This wave number is at the peak of Earth's experimentally measured thermal infrared emission spectrum shown on Figure 1.

The wave number of the far infrared radiation emitted by 100 degree C water transitioning to freezing at -58 C is:
[(109.47 J / g + 418 J / g + 334 J / g) / (334 J / g)] (502.5 / cm) = 1296.07 / cm

This calculation explains the experimentally observed sharp drop in thermal emission at a wave number of about 1250 / cm shown in Fig.1. Note that water vapor does not emit infrared radiation at wave numbers immediately above 1300 / cm because the large heat of vaporization of water provides no accessible energy state transitions in that spectral range.

As the CO2 concentration in the Earth's upper atmosphere increases the infrared radiation emission by freezing of water droplets must increase for thermal radiation to remain in balance with absorbed solar radiation. In order to provide more warm water to drive this infrared radiation emission process the temperature of the lower atmosphere must increase.

Note that at low photon frequencies the thermal emission is attenuated by water vapor. At these frequencies the photon range is shorter than at other frequencies meaning that the photons reaching outer space originate higher in the atmosphere and hence are cooler.

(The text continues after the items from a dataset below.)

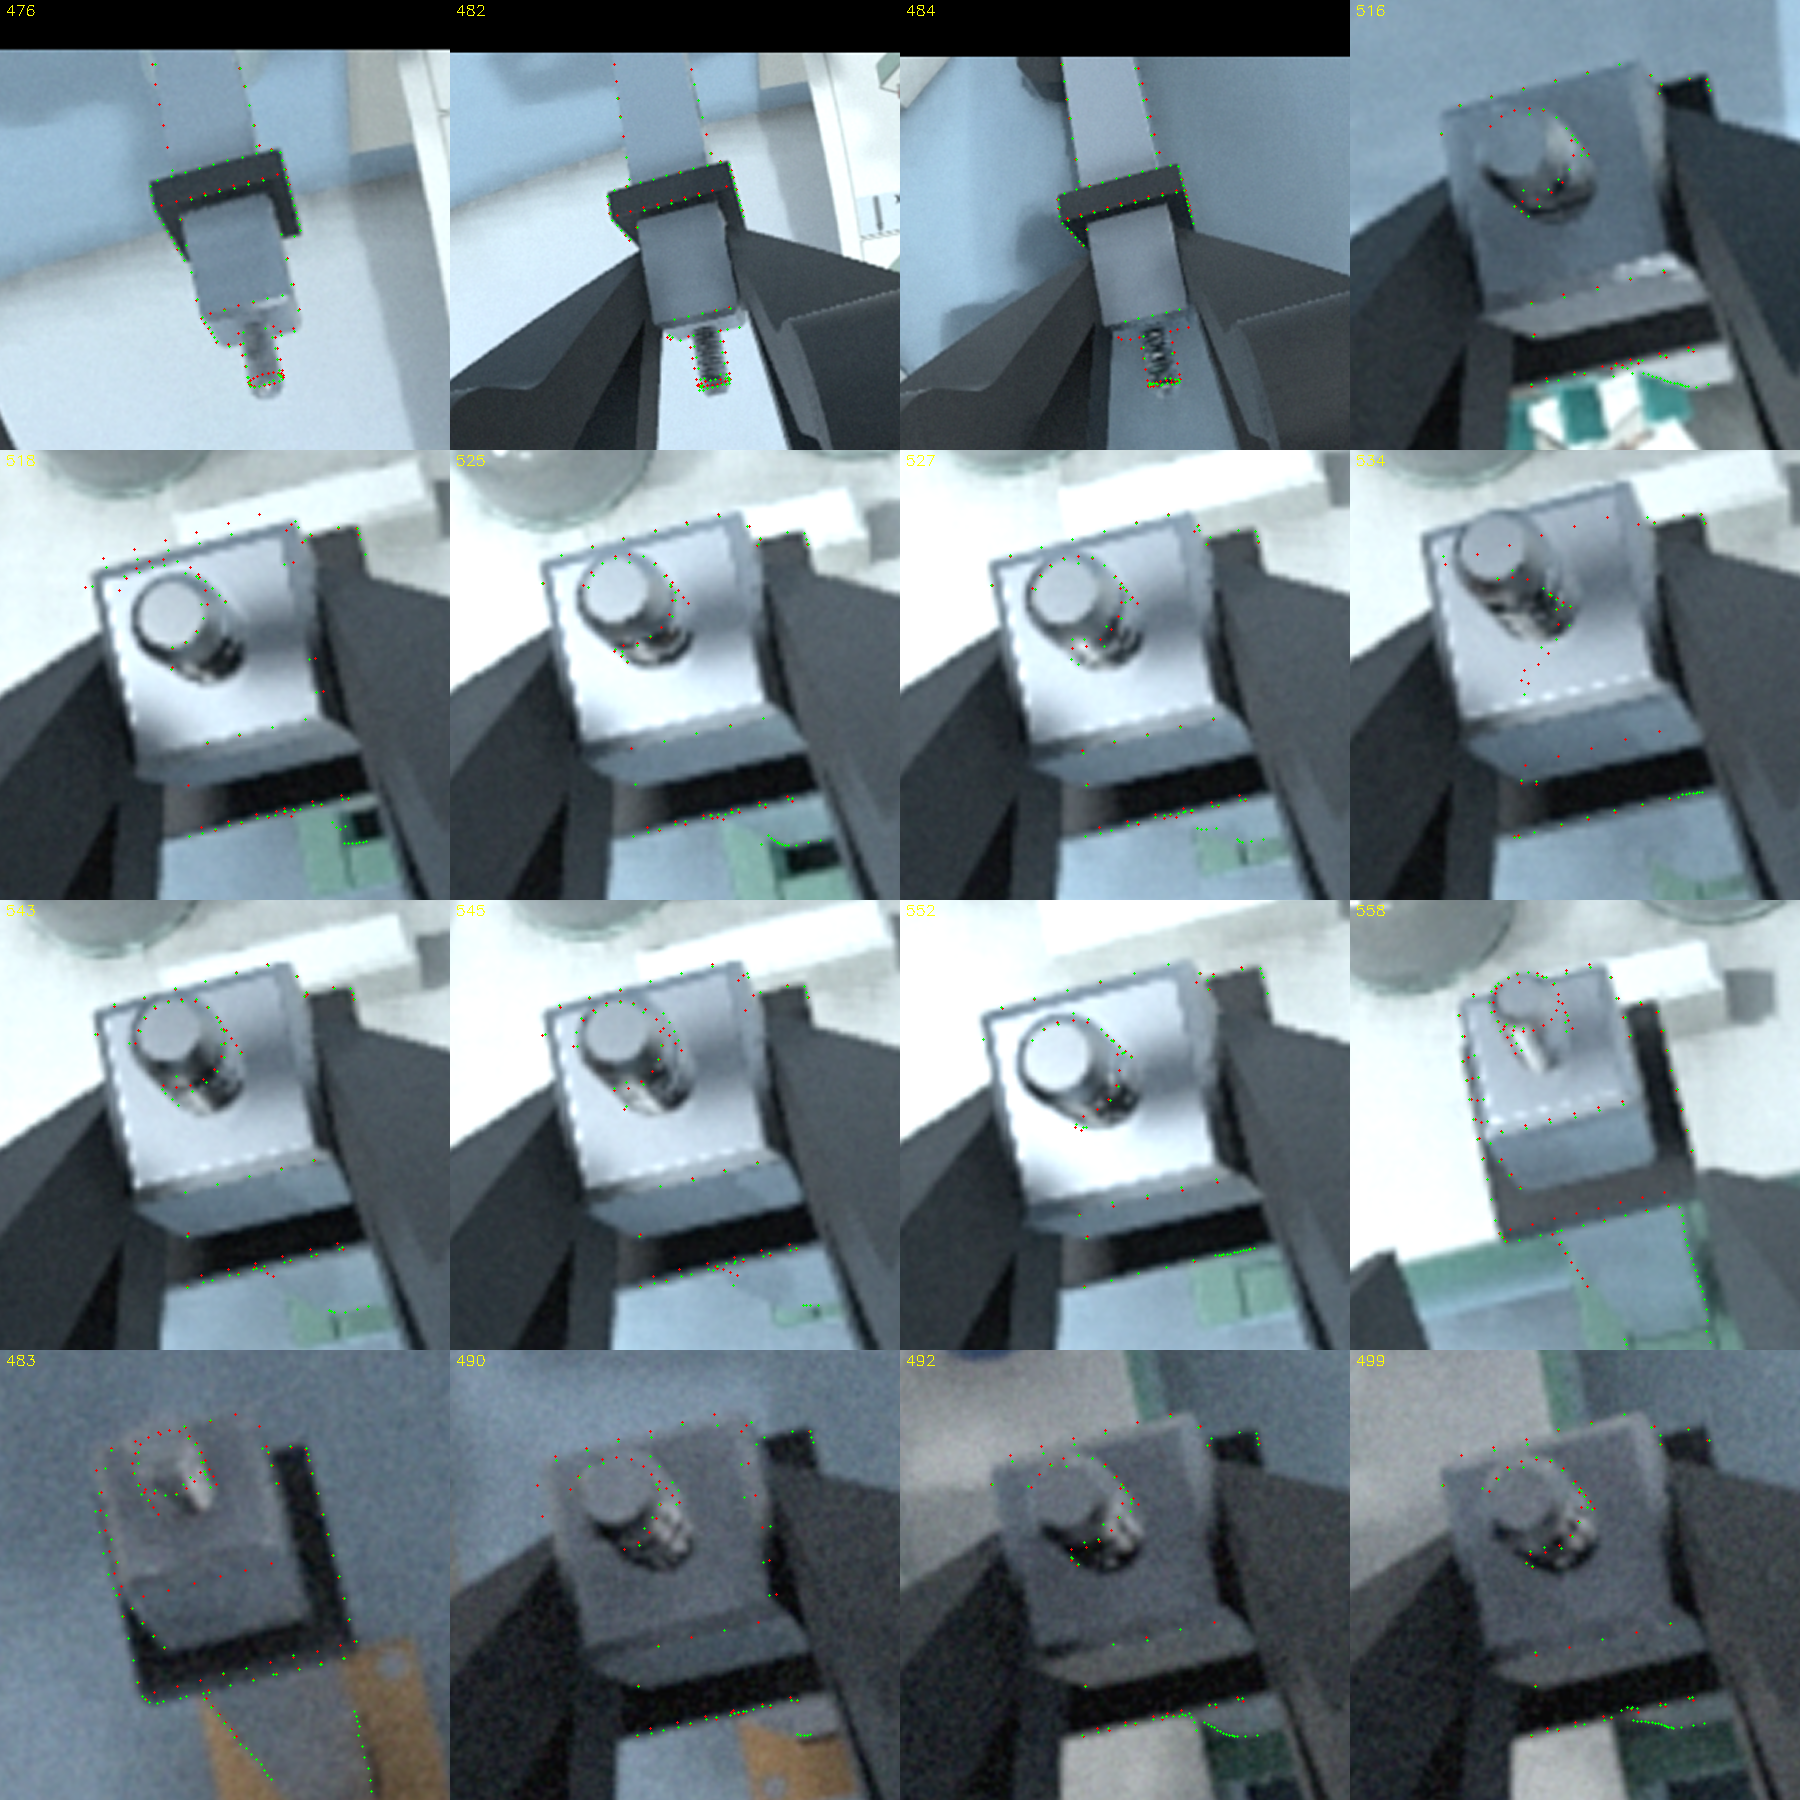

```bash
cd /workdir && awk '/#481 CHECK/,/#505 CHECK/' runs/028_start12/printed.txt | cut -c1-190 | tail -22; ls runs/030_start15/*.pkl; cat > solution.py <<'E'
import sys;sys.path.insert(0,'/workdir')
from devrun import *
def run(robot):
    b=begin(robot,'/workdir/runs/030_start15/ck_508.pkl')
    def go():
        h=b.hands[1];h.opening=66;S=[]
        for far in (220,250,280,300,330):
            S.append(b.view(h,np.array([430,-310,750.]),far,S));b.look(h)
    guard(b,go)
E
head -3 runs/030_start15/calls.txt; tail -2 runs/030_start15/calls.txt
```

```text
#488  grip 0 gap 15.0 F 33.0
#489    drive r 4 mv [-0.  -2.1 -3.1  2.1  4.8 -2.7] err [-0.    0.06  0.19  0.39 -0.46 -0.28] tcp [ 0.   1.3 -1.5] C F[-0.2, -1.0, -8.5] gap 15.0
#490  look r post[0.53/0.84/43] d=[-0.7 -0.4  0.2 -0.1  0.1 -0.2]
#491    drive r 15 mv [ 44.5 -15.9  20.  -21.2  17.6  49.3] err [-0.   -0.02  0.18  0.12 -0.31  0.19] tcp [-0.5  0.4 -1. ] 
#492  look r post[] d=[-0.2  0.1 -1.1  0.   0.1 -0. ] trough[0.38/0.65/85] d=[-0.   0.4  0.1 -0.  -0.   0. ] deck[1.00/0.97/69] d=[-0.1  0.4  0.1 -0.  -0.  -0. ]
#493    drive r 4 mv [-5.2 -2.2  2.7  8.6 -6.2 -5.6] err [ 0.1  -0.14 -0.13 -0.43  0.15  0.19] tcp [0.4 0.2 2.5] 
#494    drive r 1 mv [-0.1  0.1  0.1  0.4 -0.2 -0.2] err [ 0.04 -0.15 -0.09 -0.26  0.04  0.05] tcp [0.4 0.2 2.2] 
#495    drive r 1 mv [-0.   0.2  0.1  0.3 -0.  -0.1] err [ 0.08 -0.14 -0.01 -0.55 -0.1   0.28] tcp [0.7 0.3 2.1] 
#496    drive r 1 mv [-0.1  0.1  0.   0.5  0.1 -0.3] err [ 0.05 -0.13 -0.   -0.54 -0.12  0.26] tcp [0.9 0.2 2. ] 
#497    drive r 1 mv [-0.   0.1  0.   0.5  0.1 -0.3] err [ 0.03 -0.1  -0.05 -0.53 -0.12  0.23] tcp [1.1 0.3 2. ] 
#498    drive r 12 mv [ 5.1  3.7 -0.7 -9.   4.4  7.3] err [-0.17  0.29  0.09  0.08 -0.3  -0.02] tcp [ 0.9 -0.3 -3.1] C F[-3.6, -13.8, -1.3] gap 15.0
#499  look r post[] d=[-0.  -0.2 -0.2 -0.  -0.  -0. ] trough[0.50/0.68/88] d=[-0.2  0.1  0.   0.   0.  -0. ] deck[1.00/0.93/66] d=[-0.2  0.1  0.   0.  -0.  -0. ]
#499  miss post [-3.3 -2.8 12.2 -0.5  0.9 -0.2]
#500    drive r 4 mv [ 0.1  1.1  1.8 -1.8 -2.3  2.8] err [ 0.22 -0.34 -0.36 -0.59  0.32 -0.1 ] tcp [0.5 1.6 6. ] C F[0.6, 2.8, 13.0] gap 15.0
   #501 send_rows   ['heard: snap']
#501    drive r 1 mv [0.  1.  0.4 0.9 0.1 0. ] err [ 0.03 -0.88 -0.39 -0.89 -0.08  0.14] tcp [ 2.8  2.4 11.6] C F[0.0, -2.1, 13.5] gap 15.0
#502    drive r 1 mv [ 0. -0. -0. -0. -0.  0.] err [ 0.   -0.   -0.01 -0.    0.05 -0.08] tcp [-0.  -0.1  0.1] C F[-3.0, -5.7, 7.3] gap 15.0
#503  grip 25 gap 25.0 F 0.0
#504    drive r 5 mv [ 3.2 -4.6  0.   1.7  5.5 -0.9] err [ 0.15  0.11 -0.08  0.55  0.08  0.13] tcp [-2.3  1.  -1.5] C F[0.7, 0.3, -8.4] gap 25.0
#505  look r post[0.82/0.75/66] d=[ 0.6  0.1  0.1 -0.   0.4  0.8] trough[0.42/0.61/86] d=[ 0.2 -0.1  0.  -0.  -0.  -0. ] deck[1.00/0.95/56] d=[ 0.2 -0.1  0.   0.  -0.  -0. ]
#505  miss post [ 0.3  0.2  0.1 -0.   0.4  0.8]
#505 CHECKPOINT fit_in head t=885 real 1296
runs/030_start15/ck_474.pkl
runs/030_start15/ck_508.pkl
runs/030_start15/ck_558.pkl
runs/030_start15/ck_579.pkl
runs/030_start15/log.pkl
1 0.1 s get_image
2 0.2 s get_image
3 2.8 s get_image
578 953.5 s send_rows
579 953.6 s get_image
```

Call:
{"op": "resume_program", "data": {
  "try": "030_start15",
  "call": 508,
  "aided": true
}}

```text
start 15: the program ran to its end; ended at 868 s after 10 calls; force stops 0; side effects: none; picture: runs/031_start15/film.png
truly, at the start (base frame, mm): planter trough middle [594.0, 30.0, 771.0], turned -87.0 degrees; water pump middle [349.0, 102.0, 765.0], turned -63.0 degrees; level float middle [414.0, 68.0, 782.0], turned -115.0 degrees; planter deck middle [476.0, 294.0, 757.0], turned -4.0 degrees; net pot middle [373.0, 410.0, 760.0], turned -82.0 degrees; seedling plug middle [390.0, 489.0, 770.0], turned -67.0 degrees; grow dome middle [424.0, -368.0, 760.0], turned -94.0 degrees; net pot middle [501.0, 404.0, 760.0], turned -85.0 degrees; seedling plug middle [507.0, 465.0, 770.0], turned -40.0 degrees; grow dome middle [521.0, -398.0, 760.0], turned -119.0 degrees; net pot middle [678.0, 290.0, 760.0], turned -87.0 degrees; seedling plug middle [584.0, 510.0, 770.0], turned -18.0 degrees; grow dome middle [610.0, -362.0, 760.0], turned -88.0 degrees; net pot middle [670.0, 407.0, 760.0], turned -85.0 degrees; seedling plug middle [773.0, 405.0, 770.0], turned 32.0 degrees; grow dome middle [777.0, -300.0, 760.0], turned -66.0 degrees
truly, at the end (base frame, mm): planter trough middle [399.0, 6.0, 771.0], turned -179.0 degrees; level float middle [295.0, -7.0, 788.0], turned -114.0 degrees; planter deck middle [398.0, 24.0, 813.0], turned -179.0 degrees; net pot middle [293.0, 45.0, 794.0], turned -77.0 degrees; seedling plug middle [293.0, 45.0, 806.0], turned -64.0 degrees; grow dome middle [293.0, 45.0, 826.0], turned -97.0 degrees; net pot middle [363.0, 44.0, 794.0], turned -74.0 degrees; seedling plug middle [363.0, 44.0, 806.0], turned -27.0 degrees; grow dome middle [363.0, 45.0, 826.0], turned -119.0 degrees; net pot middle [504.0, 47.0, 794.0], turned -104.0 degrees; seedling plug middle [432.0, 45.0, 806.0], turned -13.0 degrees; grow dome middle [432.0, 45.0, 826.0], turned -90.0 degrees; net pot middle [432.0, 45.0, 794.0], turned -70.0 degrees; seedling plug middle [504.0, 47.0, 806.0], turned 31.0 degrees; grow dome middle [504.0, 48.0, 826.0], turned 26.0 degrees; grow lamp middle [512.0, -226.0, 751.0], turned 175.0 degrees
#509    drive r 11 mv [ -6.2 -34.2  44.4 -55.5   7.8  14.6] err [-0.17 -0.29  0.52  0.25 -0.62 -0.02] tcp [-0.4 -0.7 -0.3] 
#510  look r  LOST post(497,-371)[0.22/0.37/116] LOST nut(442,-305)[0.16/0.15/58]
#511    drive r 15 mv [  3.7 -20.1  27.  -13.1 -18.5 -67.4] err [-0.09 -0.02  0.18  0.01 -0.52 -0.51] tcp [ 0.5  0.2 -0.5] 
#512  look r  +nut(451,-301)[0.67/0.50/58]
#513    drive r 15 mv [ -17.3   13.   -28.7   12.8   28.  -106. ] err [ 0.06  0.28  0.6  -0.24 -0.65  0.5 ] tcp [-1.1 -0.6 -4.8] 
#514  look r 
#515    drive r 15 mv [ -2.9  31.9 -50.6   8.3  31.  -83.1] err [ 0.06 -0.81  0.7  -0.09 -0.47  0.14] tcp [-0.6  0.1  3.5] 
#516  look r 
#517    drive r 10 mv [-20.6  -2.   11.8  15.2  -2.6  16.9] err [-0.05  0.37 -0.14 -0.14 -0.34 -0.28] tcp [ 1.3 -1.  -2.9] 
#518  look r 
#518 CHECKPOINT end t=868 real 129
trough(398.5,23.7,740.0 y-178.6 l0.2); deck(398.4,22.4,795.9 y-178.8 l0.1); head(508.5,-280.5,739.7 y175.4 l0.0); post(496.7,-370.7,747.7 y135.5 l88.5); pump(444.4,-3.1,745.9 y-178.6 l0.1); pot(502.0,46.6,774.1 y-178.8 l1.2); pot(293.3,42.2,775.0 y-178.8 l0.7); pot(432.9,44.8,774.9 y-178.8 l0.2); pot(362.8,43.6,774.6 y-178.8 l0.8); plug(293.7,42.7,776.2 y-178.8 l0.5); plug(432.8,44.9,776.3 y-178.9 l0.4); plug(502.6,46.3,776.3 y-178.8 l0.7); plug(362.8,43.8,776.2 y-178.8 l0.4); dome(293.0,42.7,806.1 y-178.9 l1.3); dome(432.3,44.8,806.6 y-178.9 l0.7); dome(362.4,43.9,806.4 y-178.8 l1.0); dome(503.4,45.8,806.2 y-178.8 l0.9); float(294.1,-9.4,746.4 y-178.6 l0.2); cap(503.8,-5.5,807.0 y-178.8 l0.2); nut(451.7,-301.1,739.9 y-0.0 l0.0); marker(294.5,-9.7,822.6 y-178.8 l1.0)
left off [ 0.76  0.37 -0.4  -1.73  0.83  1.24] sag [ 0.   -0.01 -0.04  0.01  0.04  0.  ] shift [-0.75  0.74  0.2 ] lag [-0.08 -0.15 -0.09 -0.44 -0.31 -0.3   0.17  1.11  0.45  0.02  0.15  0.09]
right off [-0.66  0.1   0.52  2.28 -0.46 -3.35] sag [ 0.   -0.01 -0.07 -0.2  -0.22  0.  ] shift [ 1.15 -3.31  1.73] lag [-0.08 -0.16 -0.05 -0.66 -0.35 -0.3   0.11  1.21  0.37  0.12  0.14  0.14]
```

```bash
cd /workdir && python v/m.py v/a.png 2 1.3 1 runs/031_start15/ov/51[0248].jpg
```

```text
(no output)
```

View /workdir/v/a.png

The thermal infrared emission of the Earth, as recorded from deep space by CERES Satellites is shown on the left hand side of Figure 2 below and the corresponding solar reflection is recorded on the right hand side of Fig. 2 below.

Figure 2

Emission Calibration:

Infrared Emission Calibration

Solar Reflection Calibration

The belt of lower IR emission near the equator is due to a high surface sea water temperature under that belt.

1. The probability of photon absorption is proportional to the number of potentially absorbing molecules in the path of the photon. This probability depends on the absorbing molecule type and the frequency of the photon. The polar nature of water molecules causes wide band IR absorption.

2.In the "water window" IR photons can travel a long distance before they are absorbed. At the edges of the "water window" that distance shortens.

3. Outside the water window IR photons are absorbed in short travel distances. Hence the temperature of photons outside the water window seen by an observer in outer space is the temperature at the top of the atmosphere.

4. The IR emission altitude is the altitude from which an emitted IR photon can escape into outer space.

5. Except near the poles almost all of Earths thermal IR photon emission into outer space is from water molecules in the atmosphere.

6. The water vapor pressure at sea level increases rapidly with increasing ocean surface water temperature.

7. The IR emission altitude increases with the water vapor pressure at sea level.

8. The IR emission temperature decreases with increasing IR emission altitude.

9. Near the equator the decrease in IR emission temperature is due to an increase in emission altitude caused by a local increase in atmospheric water vapor pressure.

10. At all latitudes the IR emission power is proportional to the fourth power of the IR emission temperature.

11. Visible clouds occur near the temperature freezing point of water.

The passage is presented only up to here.